The current city administration isn’t completely at fault, for decades those in leadership positions have been focused on the idea of impressive pumpkins not realizing how much water and attention they require to grow. If everything goes just right, they would end up with a tasty pumpkin pie, if not a smirking jack o’ lantern rotting on the front step.

This spring, the City of Duluth decided against opening the Lester Park Golf Course, the city’s two public golf courses are subsidized by the city to the tune of $200,000 a year. A 2018 study done by the city found it would take $4.1 million to make critical improvements to the Lester Park course and a total of $12.8 million to also complete the comprehensive and competitive updates the course needs. Lester Park Golf Course is in shambles with 5 dry wells requiring the city to truck in city treated water to their irrigation ponds, a leaky irrigation system that is 30 years old (the life span of one of these systems is 25-30 years) and a 30+ year old irrigation control panel you can no longer buy parts for. The presentations, available on the city’s website have one bold slide that says:

General Fund Subsidy Will Be Required Annually
Estimated at $200,000 Per Year To Support 10.7% of the Population
Whose Income is 64.5% Greater than the Typical Duluth Resident

https://duluthmn.gov/media/8042/6-jj-keegan-financial-review-ppt.pdf

Spirit Mountain, the focus of a recent article on this site, is a pumpkin that has been rotting for years, requiring a greater city subsidy each year. Millions were spent on the Little Blue Bridge to allow a handful of charter fishing boats access to Lake Superior.

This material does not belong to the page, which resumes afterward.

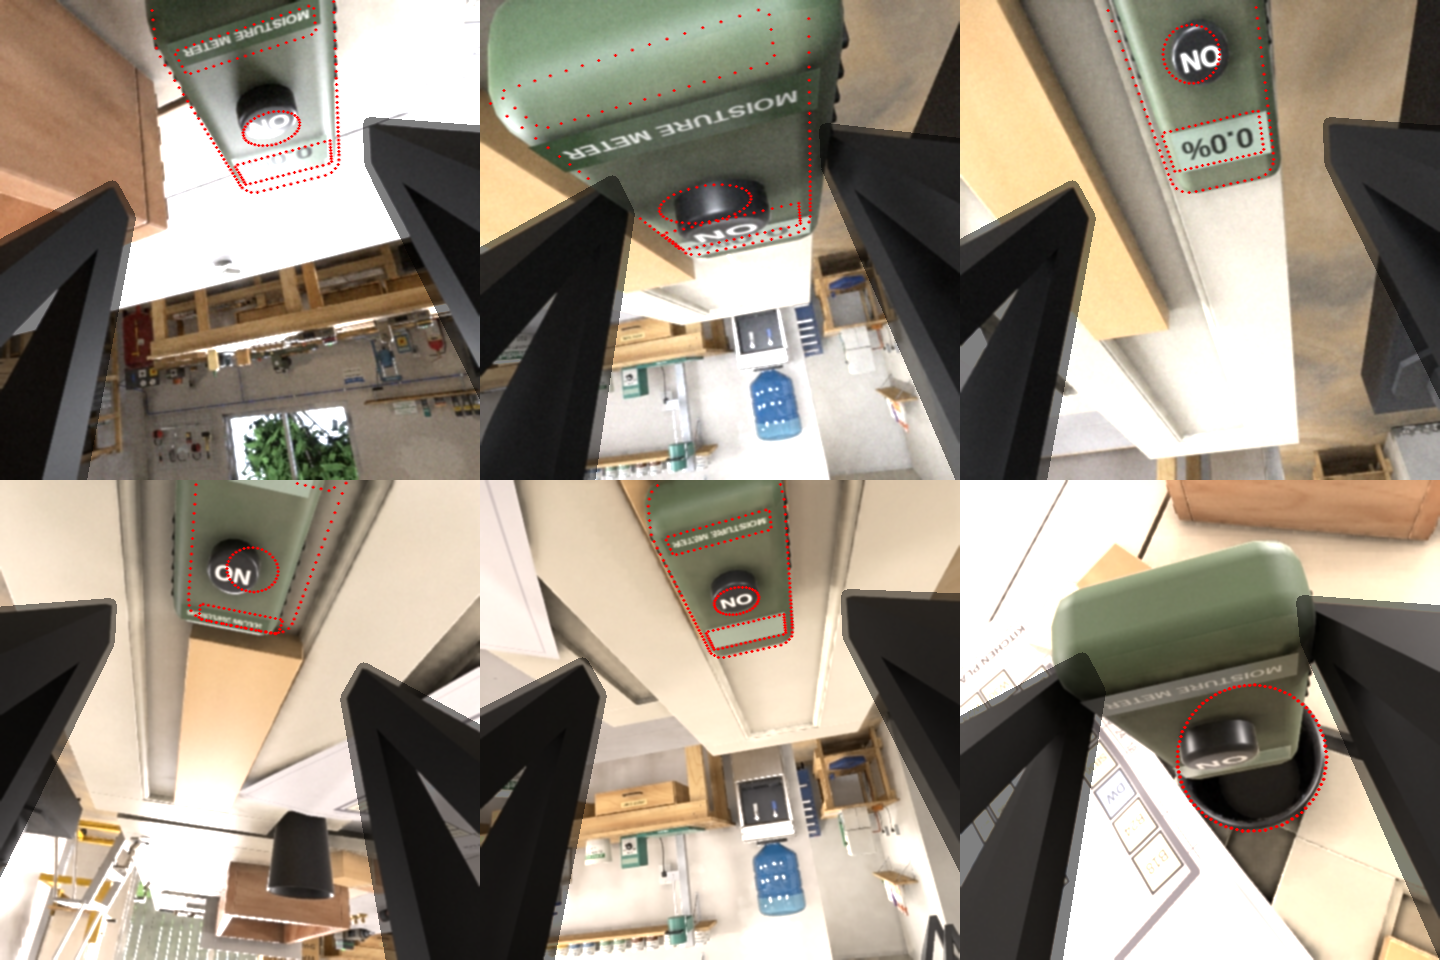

And the Lakewalk is a budgetary line item that won’t go away anytime soon.

While the city administration googles “how to make pumpkin pie from a rotting jack o’ lantern” the rest of the city is falling apart. Garbage cans overflow in parks, homeless people camp out on sidewalks, infrastructure and road maintenance are neglected, and just yesterday City Councilor Arik Forsman tweeted a comment that basically said “Tourists: We Don’t Want You”. Disparaging the only industry that is at this time feeding Duluth’s bottom line.

No one could predict COVID-19, but in reality it just shone a light on the musty cellar corner that is Duluth’s budget and how it’s been mismanaged the last 20+ years.

Duluth has been financially fragile for years and the eagerness of the Mayor to raid the general fund during the pandemic shows how dire the city’s situation is.

Four city council seats are up for election in 2021. Consider planting people in those seats that have the experience and knowledge to make Duluth grow.